This blog is deliberately simple, but its deployment pipeline is very close to what you would use for a production-ready application.

Local Kubernetes on Proxmox

The blog runs on a local Kubernetes cluster that itself runs on a Proxmox hypervisor. The cluster nodes are virtual machines managed by Proxmox, which makes it easy to snapshot, back up, and resize the environment without touching the blog itself.

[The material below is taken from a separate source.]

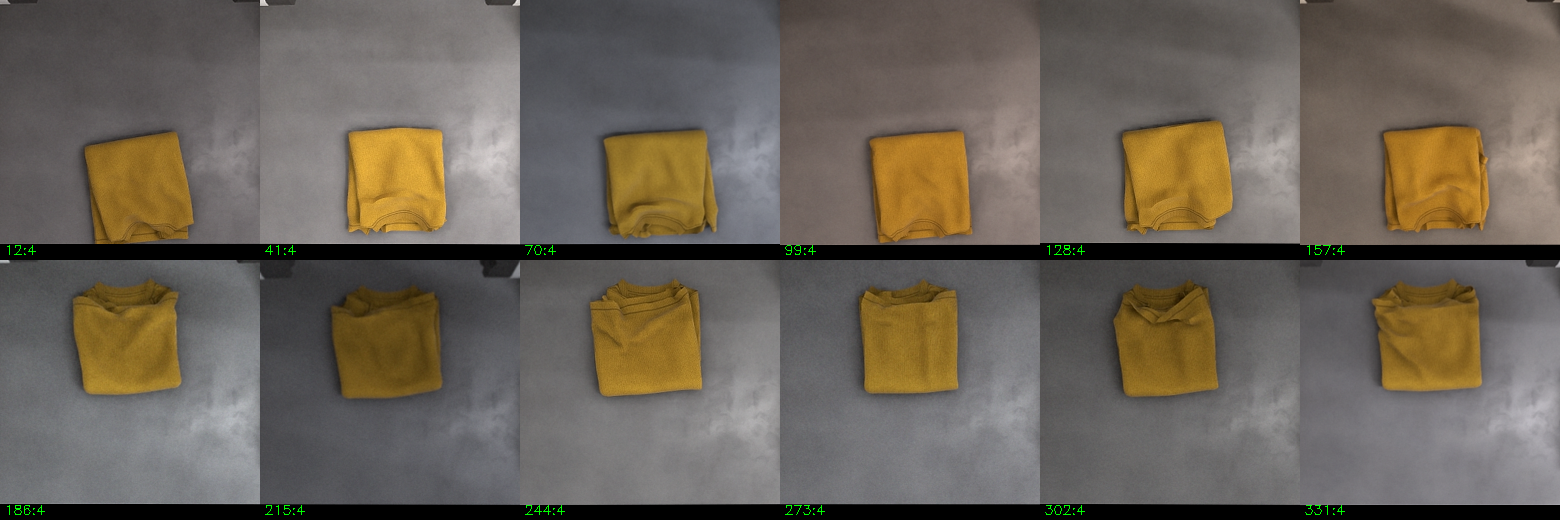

Inside the cluster, the blog is exposed through:

  • a Kubernetes Deployment for running the blog container
  • a Service to provide a stable, internal virtual IP for the pods
  • an Ingress resource to route external HTTP/HTTPS traffic to the Service

This is a standard pattern: Deployment → Service → Ingress.

Container Image

The site is built as a container image using a simple Dockerfile. The image:

  • installs Ruby and Jekyll
  • builds the static site into the _site directory at image build time
  • runs jekyll serve inside the container so that the blog is available over HTTP

Once the image is built locally, it is pushed to a private container registry that the Kubernetes cluster can reach. The Deployment is configured to pull this image by tag, so updating the blog is just:

  1. Edit the Markdown content.
  2. Rebuild and push the container image.
  3. Restart (or roll out) the Deployment so the new image is used.

Ingress, TLS, and DNS

The cluster runs an NGINX Ingress controller and uses cert-manager with Let’s Encrypt to provide TLS certificates automatically.

  • The Ingress resource defines the hostname for the blog.
  • cert-manager watches the Ingress and requests a certificate for that hostname.
  • Let’s Encrypt validates that the hostname points to the cluster and then issues a certificate.
  • NGINX terminates HTTPS and forwards plain HTTP traffic to the blog Service.

From the outside, it just looks like a normal HTTPS site, but all routing and TLS termination is handled inside the local Kubernetes cluster running on Proxmox.